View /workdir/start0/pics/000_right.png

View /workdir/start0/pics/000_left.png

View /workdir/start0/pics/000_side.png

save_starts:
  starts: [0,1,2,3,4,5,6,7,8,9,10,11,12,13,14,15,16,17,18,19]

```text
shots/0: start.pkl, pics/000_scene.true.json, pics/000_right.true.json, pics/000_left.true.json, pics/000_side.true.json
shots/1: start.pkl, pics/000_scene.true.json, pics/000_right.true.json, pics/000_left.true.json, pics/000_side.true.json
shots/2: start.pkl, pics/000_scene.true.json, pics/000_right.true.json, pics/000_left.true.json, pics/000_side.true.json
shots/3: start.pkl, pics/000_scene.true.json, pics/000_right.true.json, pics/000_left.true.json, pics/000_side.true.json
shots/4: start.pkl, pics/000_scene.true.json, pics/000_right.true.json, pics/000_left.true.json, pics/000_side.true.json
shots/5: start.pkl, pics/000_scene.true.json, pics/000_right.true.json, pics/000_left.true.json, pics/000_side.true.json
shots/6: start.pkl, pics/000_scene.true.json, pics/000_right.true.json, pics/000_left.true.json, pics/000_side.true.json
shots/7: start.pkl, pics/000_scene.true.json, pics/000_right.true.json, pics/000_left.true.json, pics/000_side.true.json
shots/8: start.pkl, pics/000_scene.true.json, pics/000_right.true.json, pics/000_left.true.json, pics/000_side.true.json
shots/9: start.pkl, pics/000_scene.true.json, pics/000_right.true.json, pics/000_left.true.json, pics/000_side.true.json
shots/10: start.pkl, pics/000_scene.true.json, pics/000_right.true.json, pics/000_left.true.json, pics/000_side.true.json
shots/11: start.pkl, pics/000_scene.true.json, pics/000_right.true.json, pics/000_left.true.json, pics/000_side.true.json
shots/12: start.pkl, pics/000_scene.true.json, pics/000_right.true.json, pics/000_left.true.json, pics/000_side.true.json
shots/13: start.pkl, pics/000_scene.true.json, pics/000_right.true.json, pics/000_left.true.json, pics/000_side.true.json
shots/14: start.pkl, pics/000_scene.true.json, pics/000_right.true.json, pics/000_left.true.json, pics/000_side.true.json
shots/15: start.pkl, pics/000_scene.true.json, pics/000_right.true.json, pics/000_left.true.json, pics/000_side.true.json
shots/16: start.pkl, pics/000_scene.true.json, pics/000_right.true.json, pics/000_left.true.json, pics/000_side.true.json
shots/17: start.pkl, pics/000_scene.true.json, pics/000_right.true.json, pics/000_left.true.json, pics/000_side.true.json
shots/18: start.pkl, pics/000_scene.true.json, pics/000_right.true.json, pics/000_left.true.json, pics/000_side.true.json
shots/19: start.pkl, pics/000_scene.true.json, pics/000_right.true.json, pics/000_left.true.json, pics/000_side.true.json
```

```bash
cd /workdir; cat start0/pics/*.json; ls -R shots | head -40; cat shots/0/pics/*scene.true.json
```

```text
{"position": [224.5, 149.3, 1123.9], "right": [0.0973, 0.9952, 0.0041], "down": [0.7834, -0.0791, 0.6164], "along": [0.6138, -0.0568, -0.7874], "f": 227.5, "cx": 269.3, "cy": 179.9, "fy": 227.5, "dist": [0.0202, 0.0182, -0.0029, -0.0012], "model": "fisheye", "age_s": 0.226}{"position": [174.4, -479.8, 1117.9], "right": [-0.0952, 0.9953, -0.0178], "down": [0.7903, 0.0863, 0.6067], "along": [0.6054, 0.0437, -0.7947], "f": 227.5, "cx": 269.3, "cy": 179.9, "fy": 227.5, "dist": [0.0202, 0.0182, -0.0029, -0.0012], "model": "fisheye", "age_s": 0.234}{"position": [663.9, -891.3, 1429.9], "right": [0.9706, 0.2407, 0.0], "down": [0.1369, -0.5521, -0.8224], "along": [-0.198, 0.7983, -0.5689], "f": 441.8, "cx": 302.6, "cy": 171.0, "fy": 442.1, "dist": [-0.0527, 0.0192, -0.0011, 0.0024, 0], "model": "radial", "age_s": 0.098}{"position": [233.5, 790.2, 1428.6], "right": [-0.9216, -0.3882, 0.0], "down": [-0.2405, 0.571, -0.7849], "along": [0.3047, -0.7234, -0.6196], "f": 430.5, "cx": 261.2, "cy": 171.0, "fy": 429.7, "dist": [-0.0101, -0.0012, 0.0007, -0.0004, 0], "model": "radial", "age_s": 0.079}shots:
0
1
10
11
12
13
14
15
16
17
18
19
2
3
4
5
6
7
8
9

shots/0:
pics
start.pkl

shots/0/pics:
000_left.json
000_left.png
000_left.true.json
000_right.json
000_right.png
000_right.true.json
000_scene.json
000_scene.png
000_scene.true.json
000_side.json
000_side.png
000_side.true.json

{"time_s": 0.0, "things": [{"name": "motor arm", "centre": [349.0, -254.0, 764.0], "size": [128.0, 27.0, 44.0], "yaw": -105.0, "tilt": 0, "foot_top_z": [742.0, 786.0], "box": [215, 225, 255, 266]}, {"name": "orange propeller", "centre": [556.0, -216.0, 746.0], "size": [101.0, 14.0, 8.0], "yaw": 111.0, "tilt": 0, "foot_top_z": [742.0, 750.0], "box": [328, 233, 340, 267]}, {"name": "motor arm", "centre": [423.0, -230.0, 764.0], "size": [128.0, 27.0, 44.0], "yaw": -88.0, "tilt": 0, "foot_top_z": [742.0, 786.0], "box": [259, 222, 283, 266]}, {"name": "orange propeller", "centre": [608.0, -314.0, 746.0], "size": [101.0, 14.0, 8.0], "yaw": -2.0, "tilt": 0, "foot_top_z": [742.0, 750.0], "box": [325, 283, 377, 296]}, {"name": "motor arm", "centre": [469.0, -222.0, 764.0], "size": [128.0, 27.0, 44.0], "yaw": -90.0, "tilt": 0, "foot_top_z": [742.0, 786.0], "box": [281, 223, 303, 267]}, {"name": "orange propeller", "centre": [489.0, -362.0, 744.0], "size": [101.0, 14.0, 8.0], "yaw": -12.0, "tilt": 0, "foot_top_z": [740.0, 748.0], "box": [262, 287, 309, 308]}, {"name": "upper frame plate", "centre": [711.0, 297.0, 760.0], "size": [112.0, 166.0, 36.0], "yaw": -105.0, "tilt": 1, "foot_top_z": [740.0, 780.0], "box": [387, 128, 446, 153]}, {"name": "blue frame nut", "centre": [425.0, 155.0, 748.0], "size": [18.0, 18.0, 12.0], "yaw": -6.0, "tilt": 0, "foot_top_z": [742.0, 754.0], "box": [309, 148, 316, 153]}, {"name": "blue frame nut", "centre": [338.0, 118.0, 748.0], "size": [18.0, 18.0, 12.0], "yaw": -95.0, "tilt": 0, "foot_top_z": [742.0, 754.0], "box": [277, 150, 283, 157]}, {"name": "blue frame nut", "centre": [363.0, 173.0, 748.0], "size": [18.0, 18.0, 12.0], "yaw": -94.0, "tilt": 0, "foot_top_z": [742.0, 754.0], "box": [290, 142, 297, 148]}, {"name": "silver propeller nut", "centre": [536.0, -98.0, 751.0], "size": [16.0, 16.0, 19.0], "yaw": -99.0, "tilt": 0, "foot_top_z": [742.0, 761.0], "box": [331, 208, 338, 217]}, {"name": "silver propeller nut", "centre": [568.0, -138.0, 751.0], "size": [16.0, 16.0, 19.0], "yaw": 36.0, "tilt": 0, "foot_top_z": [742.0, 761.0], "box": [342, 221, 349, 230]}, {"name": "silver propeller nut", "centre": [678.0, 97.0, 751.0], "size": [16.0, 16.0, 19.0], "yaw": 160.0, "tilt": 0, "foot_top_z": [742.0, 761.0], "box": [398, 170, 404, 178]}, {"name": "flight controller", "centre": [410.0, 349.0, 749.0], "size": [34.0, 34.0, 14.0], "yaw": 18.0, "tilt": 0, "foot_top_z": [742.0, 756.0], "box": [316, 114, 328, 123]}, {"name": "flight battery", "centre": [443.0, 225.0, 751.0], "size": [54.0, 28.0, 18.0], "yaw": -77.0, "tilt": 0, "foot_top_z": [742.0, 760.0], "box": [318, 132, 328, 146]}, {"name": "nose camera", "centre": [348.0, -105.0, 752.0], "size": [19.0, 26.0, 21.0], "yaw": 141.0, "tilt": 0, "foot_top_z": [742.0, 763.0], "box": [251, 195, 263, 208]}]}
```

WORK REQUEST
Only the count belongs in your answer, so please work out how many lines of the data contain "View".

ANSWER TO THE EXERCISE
3